You can make changes to the last commit using:

  • git commit --amend to fix up the commit message, or
  • git commit --amend --author='John You <>' to fix up the author, or
  • git add path/to/file1.[ch]; git commit --amend to incorporate fixes made to the files into the last commit Once everything looks fine, create the patch file for the last commit with: git format-patch -1

If you have multiple commits, pass -2, -3, etc.

This should create one or more patch files named 0001-blahblah, 0002-blehblah etc. in the current directory. Attach these to a bug report in bugzilla.

Please make sure your patches are as terse and precise as possible. Do not include 'clean-ups' or non-functional changes, since they distract from the real changes and make things harder to review (if you feel there are things to clean-up, please submit the clean-ups as a separate patch that does not contain any functional changes).

Try to stick to the GStreamer coding style. Run gst-indent over your .c or .cpp files, but not the header files, if you want your code auto-indented before making the patch (requires GNU indent installed).

Create a diff from a git commit

Working with a git repository is generally easier if you commit your changes locally. Unlike CVS, where commiting your changes is synonymous with sending those changes to the central repository, git has a two-stage commit process: commit the changes locally, then separately push those changes to a central repository. This allows developers to have the benefits of change control without needing write access to the central repository.

To commit changes locally, use the 'git add' and 'git commit' commands. You can add several times on various files, and then commit them all together. For example:

$ git add file1.c
$ git add file2.c file3.h
$ git commit

The commit command will allow you to write a commit message. GStreamer developers generally use 'pluginname: short description of changes', a blank line, and then potentially several lines of detailed information about the changes.

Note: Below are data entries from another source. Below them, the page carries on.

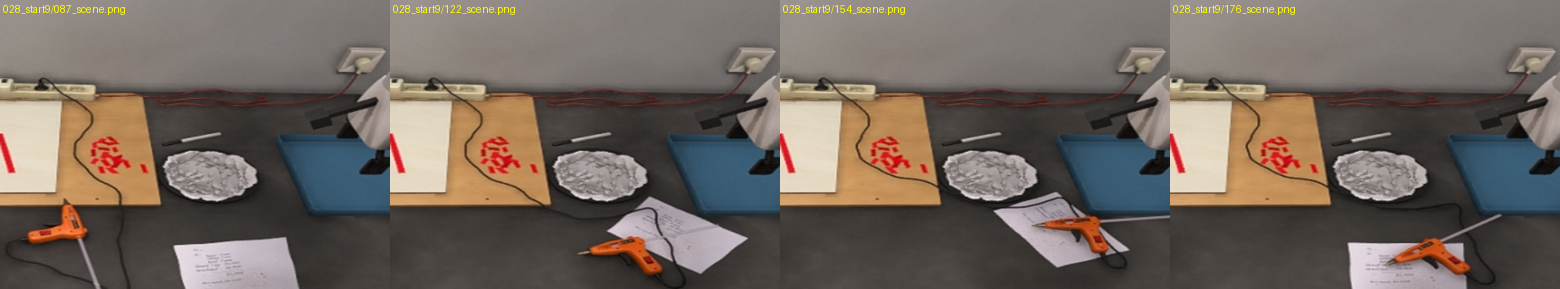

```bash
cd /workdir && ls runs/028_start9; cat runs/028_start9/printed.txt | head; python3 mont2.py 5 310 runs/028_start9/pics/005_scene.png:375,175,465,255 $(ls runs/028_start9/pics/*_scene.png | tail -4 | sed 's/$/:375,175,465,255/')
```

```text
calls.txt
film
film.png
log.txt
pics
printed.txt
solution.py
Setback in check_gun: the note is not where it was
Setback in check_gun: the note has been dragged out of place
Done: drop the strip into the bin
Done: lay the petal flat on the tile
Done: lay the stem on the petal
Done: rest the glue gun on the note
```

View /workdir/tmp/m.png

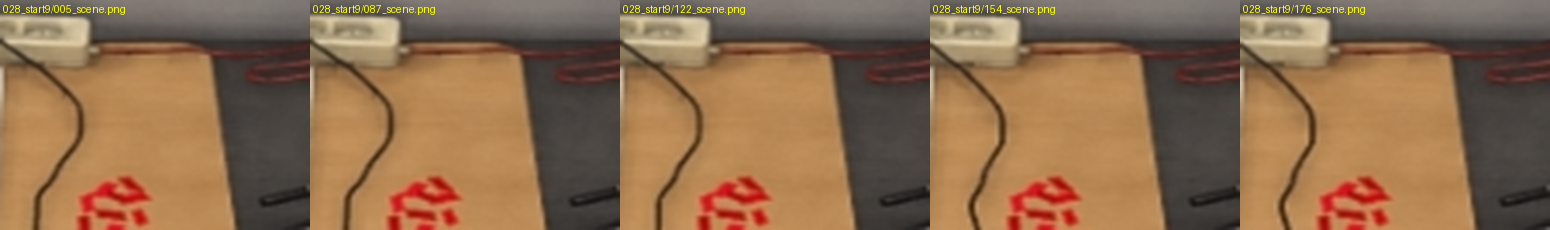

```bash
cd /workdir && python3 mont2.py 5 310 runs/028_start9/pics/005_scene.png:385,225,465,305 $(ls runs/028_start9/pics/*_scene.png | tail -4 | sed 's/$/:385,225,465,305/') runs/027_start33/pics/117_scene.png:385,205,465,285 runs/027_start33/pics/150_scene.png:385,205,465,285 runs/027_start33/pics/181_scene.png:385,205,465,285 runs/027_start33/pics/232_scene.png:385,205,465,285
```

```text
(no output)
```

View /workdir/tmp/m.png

To modify a commit, including adding new files, you can use 'git commit --amend'.

Once you have committed changes, and want to pull new changes from the central GStreamer repository, use 'git pull --rebase'. The '--rebase' option causes git to replay your changes on top of any changes that you pull from the central repository.

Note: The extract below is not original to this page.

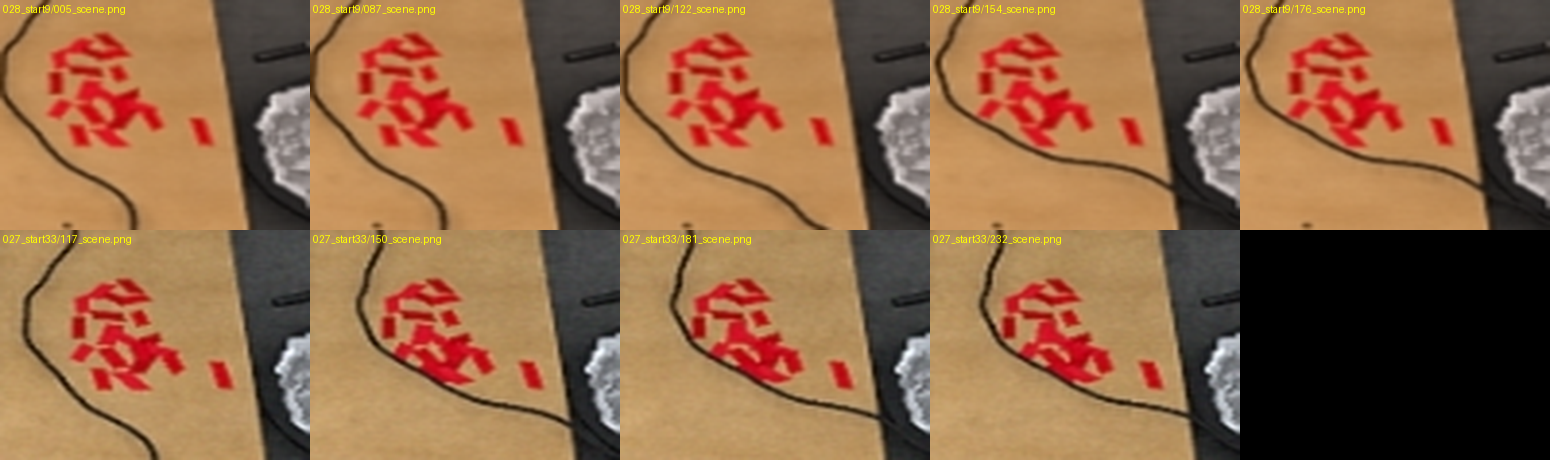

To create a nicely formatted patch from the most recent commit, use:

$ git format-patch -n1

Attaching a patch that is in this form to a bugzilla bug makes applying and merging the patch much easier for another developers that reviews your patch.

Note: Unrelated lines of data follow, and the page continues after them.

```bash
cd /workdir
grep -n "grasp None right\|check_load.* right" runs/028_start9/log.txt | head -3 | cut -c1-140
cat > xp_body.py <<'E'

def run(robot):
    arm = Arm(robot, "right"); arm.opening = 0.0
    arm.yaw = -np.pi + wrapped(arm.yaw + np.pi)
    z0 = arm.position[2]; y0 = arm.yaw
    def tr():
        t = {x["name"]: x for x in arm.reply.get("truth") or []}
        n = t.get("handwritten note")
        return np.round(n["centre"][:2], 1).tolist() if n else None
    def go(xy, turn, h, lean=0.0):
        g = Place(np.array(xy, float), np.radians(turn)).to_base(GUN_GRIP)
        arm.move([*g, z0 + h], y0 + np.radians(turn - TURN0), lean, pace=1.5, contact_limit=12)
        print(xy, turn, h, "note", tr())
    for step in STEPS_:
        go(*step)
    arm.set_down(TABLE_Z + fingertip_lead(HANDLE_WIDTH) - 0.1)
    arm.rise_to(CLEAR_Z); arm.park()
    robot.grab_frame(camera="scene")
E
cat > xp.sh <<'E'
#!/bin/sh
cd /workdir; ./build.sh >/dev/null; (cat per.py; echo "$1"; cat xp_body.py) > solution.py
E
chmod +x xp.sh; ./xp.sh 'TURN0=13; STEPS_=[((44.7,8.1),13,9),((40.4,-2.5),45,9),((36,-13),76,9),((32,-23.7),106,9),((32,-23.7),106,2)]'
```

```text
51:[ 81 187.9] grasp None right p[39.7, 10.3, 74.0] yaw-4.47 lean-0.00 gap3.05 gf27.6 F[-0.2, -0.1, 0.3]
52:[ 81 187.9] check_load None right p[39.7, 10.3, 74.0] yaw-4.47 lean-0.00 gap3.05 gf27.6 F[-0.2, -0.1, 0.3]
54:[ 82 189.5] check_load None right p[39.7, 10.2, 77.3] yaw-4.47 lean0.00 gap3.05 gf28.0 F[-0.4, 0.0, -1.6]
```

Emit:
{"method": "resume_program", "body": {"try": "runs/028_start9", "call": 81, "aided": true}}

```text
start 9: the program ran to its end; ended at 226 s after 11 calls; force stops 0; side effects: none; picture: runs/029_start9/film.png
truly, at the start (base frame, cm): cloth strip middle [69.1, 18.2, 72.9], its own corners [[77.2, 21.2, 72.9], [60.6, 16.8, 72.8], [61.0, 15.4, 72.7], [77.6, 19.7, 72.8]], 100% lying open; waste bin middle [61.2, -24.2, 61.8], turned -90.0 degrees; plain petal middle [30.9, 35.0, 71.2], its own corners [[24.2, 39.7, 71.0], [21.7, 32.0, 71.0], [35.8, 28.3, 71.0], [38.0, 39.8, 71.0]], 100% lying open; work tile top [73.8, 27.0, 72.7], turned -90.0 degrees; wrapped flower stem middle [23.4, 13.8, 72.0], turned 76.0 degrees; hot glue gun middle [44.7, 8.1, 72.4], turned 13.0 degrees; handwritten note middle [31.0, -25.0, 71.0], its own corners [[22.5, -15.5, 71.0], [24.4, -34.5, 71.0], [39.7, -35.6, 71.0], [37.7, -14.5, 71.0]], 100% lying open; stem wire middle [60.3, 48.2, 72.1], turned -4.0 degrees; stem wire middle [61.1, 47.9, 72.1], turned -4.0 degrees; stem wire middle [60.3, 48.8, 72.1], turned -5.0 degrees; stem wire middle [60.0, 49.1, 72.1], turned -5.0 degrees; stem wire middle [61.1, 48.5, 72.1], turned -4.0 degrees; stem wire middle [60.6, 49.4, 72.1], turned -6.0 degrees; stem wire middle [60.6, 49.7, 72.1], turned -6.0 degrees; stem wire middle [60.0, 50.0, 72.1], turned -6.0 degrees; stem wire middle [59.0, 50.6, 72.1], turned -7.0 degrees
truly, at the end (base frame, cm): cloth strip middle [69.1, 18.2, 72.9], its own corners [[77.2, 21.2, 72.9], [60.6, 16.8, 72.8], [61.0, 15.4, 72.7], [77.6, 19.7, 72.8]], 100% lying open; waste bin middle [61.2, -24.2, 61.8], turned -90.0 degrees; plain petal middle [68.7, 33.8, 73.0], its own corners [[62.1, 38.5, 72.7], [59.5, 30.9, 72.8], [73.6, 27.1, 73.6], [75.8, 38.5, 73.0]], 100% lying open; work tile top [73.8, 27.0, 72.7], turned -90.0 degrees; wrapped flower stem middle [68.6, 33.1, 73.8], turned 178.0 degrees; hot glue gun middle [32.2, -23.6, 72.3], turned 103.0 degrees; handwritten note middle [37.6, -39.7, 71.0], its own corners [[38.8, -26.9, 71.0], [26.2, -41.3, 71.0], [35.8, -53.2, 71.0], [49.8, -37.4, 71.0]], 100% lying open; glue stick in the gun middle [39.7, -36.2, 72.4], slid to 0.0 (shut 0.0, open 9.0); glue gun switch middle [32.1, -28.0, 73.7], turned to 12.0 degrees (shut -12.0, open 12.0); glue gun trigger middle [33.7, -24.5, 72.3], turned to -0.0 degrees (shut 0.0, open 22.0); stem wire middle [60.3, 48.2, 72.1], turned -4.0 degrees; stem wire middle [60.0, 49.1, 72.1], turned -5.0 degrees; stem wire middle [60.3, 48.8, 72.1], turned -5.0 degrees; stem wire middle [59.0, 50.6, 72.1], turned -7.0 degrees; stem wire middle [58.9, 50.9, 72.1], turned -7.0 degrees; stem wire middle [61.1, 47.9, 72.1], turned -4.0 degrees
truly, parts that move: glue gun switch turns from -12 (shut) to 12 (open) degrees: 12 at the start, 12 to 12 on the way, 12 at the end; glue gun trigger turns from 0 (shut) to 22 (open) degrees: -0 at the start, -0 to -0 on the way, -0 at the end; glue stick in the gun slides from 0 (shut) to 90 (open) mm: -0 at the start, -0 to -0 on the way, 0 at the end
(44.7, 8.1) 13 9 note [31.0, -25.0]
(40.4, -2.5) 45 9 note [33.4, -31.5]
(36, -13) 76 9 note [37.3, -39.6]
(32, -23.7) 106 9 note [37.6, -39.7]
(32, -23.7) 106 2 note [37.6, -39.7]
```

If you haven't used git before, it would be a good idea to tell it who you are:

$ git config --global "George S. Treamer"
$ git config --global ""

What to do after you have submitted your patch

Most of all, please be patient. We try to review patches as quickly as possible, but there is such a high turnaround of bugs, patches and feature requests that it is not always possible to tend to them all as quickly as we'd like. This is especially true for completely new plugins. If you haven't gotten any response at all for a while, feel free to 'ping' us by posting a quick follow-up comment to the bug or finding us on IRC (many developers actively track changes in bugzilla via e-mail, so a follow-up comment will usually be noticed).